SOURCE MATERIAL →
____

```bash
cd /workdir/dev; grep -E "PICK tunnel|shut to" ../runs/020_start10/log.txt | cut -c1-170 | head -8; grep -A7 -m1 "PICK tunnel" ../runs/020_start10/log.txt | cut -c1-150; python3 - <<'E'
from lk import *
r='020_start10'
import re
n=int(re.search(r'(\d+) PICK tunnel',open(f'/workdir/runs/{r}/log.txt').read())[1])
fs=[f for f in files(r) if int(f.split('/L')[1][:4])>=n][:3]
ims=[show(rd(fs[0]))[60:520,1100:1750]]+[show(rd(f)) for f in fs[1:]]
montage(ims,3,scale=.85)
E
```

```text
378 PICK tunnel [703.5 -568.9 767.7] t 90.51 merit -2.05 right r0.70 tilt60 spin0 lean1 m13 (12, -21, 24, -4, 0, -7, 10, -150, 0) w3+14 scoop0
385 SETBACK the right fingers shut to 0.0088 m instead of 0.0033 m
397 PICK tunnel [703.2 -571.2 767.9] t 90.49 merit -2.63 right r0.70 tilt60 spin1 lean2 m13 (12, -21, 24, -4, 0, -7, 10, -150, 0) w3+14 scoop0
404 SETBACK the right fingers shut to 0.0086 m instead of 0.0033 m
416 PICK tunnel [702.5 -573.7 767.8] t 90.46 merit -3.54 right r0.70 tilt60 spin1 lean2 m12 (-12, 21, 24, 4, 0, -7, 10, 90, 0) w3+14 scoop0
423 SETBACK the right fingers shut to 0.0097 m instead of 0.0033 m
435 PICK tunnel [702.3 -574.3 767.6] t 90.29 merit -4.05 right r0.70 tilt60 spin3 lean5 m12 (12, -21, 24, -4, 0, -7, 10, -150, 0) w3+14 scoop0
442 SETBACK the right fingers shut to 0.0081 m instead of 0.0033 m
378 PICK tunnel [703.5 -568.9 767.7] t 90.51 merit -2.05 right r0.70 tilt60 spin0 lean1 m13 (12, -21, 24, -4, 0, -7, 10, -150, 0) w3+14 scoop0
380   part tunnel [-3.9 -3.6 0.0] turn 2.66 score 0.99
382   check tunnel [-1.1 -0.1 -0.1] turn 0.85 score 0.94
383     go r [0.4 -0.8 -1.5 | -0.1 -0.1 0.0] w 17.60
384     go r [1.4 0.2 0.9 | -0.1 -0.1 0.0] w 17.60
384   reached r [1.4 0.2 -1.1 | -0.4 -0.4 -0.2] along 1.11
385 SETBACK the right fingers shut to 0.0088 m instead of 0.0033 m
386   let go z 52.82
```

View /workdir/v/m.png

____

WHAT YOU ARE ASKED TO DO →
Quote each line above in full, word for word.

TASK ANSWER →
```bash
cd /workdir/dev; grep -E "PICK tunnel|shut to" ../runs/020_start10/log.txt | cut -c1-170 | head -8; grep -A7 -m1 "PICK tunnel" ../runs/020_start10/log.txt | cut -c1-150; python3 - <<'E'
from lk import *
r='020_start10'
import re
n=int(re.search(r'(\d+) PICK tunnel',open(f'/workdir/runs/{r}/log.txt').read())[1])
fs=[f for f in files(r) if int(f.split('/L')[1][:4])>=n][:3]
ims=[show(rd(fs[0]))[60:520,1100:1750]]+[show(rd(f)) for f in fs[1:]]
montage(ims,3,scale=.85)
E
```

```text
378 PICK tunnel [703.5 -568.9 767.7] t 90.51 merit -2.05 right r0.70 tilt60 spin0 lean1 m13 (12, -21, 24, -4, 0, -7, 10, -150, 0) w3+14 scoop0
385 SETBACK the right fingers shut to 0.0088 m instead of 0.0033 m
397 PICK tunnel [703.2 -571.2 767.9] t 90.49 merit -2.63 right r0.70 tilt60 spin1 lean2 m13 (12, -21, 24, -4, 0, -7, 10, -150, 0) w3+14 scoop0
404 SETBACK the right fingers shut to 0.0086 m instead of 0.0033 m
416 PICK tunnel [702.5 -573.7 767.8] t 90.46 merit -3.54 right r0.70 tilt60 spin1 lean2 m12 (-12, 21, 24, 4, 0, -7, 10, 90, 0) w3+14 scoop0
423 SETBACK the right fingers shut to 0.0097 m instead of 0.0033 m
435 PICK tunnel [702.3 -574.3 767.6] t 90.29 merit -4.05 right r0.70 tilt60 spin3 lean5 m12 (12, -21, 24, -4, 0, -7, 10, -150, 0) w3+14 scoop0
442 SETBACK the right fingers shut to 0.0081 m instead of 0.0033 m
378 PICK tunnel [703.5 -568.9 767.7] t 90.51 merit -2.05 right r0.70 tilt60 spin0 lean1 m13 (12, -21, 24, -4, 0, -7, 10, -150, 0) w3+14 scoop0
380   part tunnel [-3.9 -3.6 0.0] turn 2.66 score 0.99
382   check tunnel [-1.1 -0.1 -0.1] turn 0.85 score 0.94
383     go r [0.4 -0.8 -1.5 | -0.1 -0.1 0.0] w 17.60
384     go r [1.4 0.2 0.9 | -0.1 -0.1 0.0] w 17.60
384   reached r [1.4 0.2 -1.1 | -0.4 -0.4 -0.2] along 1.11
385 SETBACK the right fingers shut to 0.0088 m instead of 0.0033 m
386   let go z 52.82
```

View /workdir/v/m.png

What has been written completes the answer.